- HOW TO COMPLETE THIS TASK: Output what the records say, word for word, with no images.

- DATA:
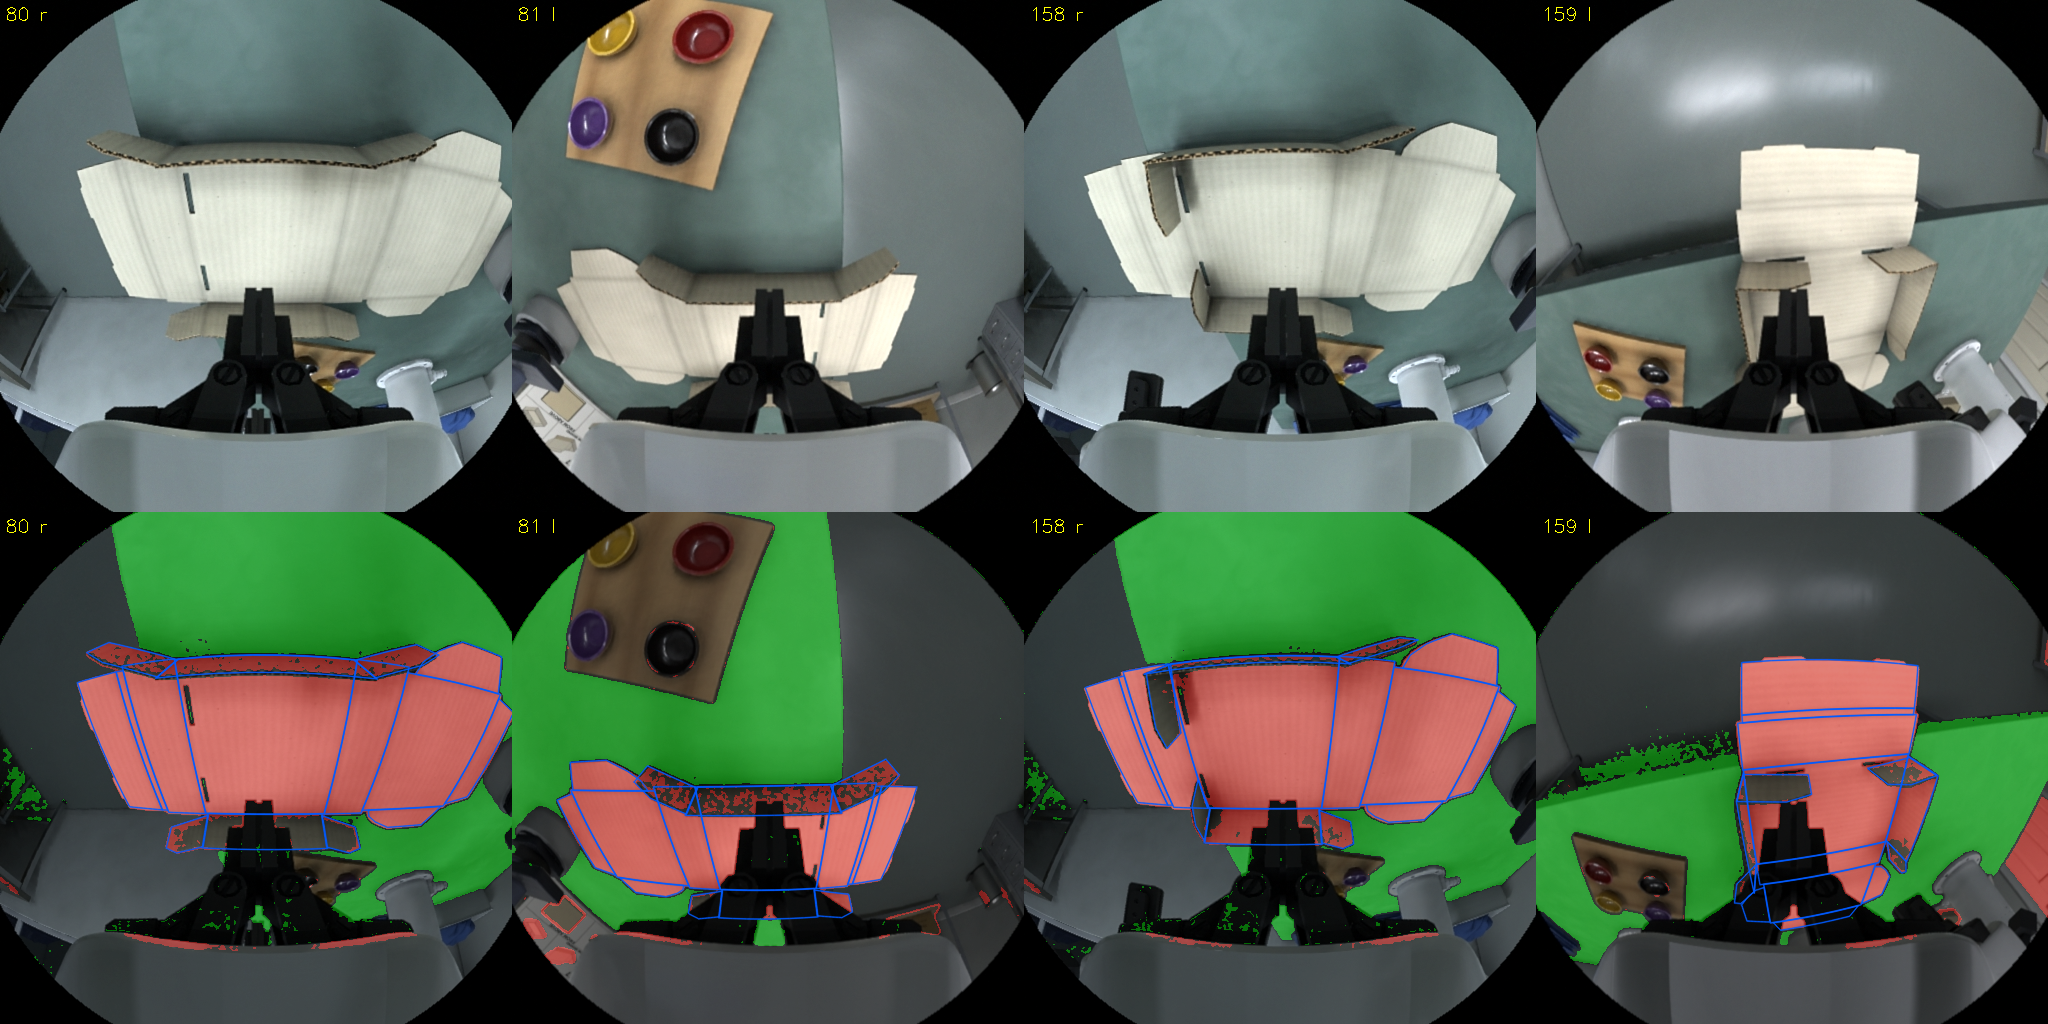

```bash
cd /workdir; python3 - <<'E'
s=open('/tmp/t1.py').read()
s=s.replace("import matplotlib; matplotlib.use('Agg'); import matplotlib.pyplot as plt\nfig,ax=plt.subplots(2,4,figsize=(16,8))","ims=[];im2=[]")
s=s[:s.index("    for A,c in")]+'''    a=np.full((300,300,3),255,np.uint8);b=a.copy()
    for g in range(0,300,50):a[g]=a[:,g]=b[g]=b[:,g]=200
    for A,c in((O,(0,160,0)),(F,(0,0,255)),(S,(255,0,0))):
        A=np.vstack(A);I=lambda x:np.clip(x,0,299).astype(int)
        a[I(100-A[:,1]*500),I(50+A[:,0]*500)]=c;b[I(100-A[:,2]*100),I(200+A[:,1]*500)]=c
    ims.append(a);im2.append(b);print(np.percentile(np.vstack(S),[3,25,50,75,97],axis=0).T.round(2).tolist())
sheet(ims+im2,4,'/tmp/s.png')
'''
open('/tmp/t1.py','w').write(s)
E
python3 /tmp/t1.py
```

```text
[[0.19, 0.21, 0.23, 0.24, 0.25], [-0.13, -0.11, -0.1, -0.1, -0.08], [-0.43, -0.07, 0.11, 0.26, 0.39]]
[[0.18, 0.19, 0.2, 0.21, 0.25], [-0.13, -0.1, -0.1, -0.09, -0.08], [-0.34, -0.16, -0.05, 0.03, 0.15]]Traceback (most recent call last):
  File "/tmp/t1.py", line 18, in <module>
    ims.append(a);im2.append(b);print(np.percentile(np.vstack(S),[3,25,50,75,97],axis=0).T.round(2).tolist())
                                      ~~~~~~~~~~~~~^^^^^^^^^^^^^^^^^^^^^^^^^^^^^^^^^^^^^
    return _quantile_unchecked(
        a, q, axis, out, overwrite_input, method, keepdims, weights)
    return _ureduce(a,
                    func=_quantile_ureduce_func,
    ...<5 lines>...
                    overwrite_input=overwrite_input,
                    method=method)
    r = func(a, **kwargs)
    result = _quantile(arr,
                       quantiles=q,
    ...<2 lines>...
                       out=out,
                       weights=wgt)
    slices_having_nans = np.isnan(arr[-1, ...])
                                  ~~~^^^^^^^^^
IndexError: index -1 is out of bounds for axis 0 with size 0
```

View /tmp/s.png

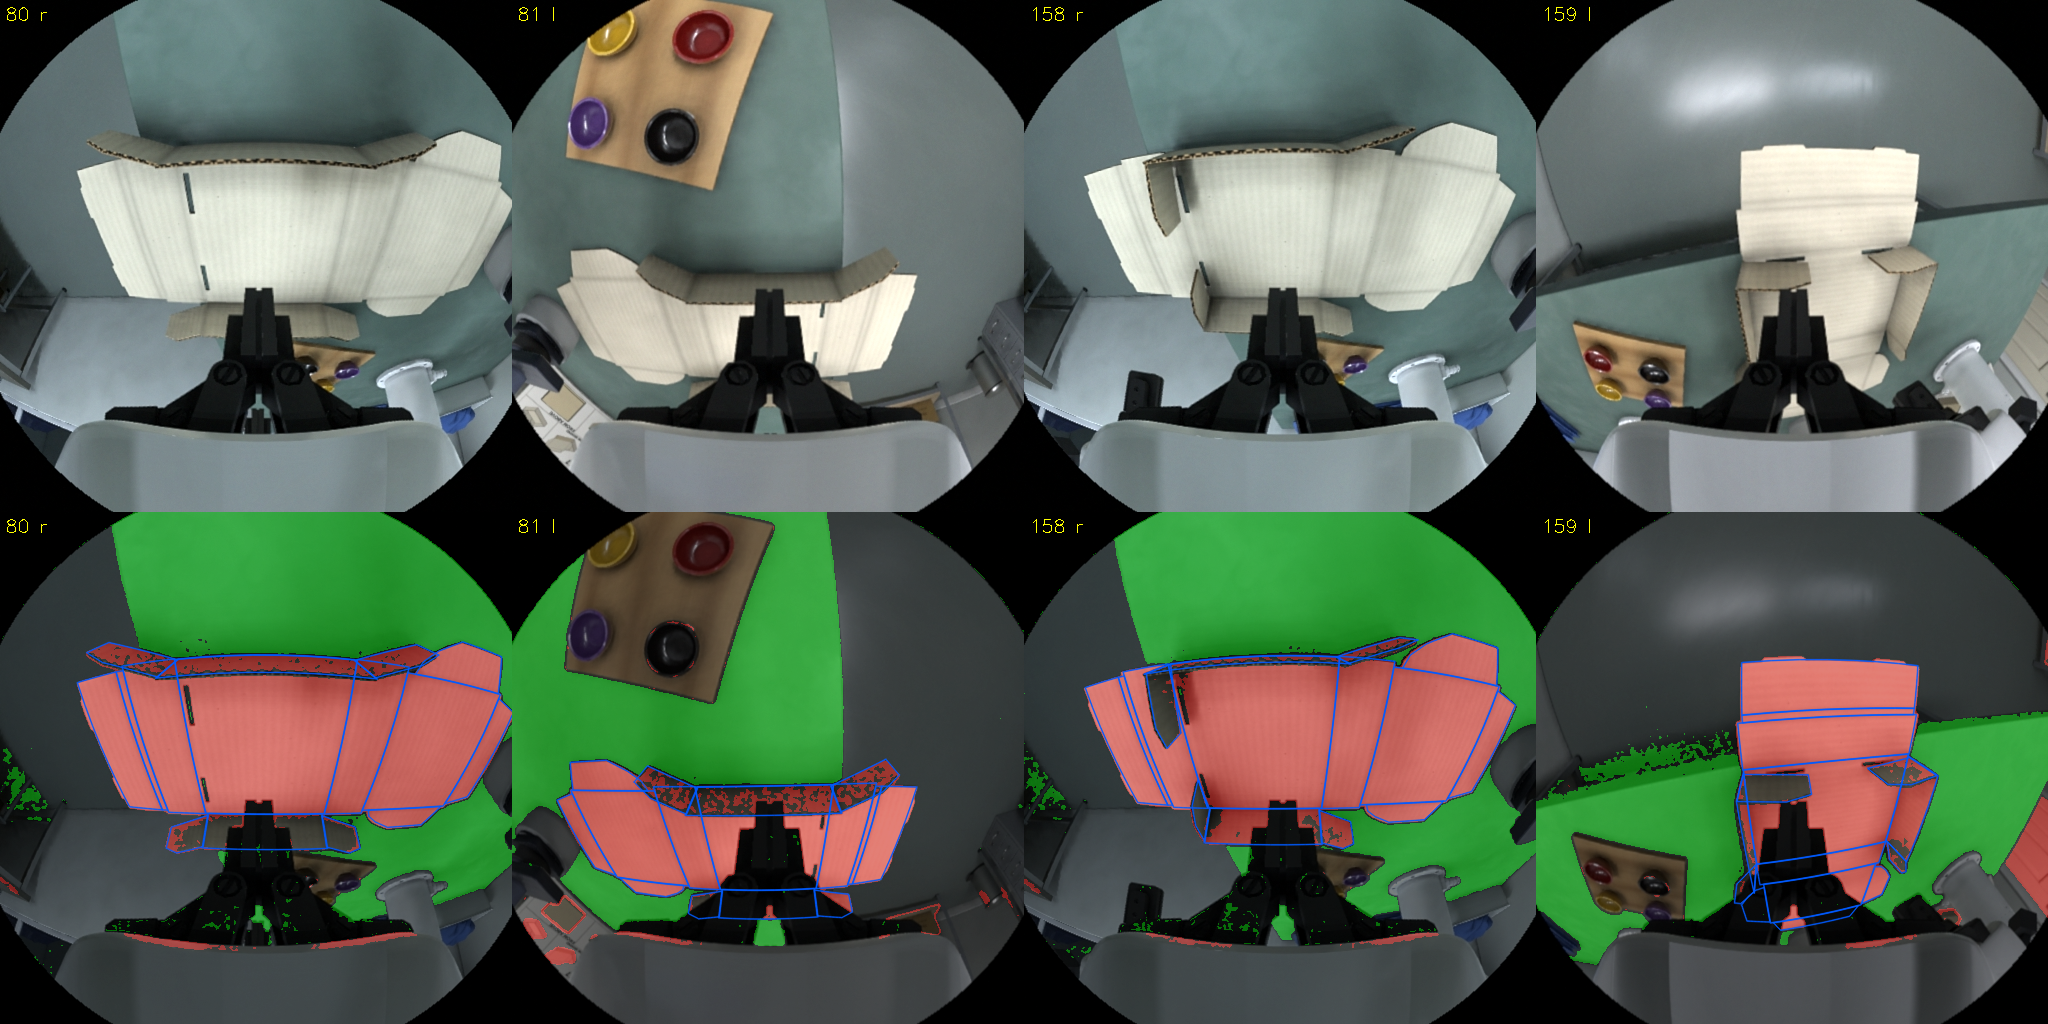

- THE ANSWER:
```bash
cd /workdir; python3 - <<'E'
s=open('/tmp/t1.py').read()
s=s.replace("import matplotlib; matplotlib.use('Agg'); import matplotlib.pyplot as plt\nfig,ax=plt.subplots(2,4,figsize=(16,8))","ims=[];im2=[]")
s=s[:s.index("    for A,c in")]+'''    a=np.full((300,300,3),255,np.uint8);b=a.copy()
    for g in range(0,300,50):a[g]=a[:,g]=b[g]=b[:,g]=200
    for A,c in((O,(0,160,0)),(F,(0,0,255)),(S,(255,0,0))):
        A=np.vstack(A);I=lambda x:np.clip(x,0,299).astype(int)
        a[I(100-A[:,1]*500),I(50+A[:,0]*500)]=c;b[I(100-A[:,2]*100),I(200+A[:,1]*500)]=c
    ims.append(a);im2.append(b);print(np.percentile(np.vstack(S),[3,25,50,75,97],axis=0).T.round(2).tolist())
sheet(ims+im2,4,'/tmp/s.png')
'''
open('/tmp/t1.py','w').write(s)
E
python3 /tmp/t1.py
```

```text
[[0.19, 0.21, 0.23, 0.24, 0.25], [-0.13, -0.11, -0.1, -0.1, -0.08], [-0.43, -0.07, 0.11, 0.26, 0.39]]
[[0.18, 0.19, 0.2, 0.21, 0.25], [-0.13, -0.1, -0.1, -0.09, -0.08], [-0.34, -0.16, -0.05, 0.03, 0.15]]Traceback (most recent call last):
  File "/tmp/t1.py", line 18, in <module>
    ims.append(a);im2.append(b);print(np.percentile(np.vstack(S),[3,25,50,75,97],axis=0).T.round(2).tolist())
                                      ~~~~~~~~~~~~~^^^^^^^^^^^^^^^^^^^^^^^^^^^^^^^^^^^^^
    return _quantile_unchecked(
        a, q, axis, out, overwrite_input, method, keepdims, weights)
    return _ureduce(a,
                    func=_quantile_ureduce_func,
    ...<5 lines>...
                    overwrite_input=overwrite_input,
                    method=method)
    r = func(a, **kwargs)
    result = _quantile(arr,
                       quantiles=q,
    ...<2 lines>...
                       out=out,
                       weights=wgt)
    slices_having_nans = np.isnan(arr[-1, ...])
                                  ~~~^^^^^^^^^
IndexError: index -1 is out of bounds for axis 0 with size 0
```

View /tmp/s.png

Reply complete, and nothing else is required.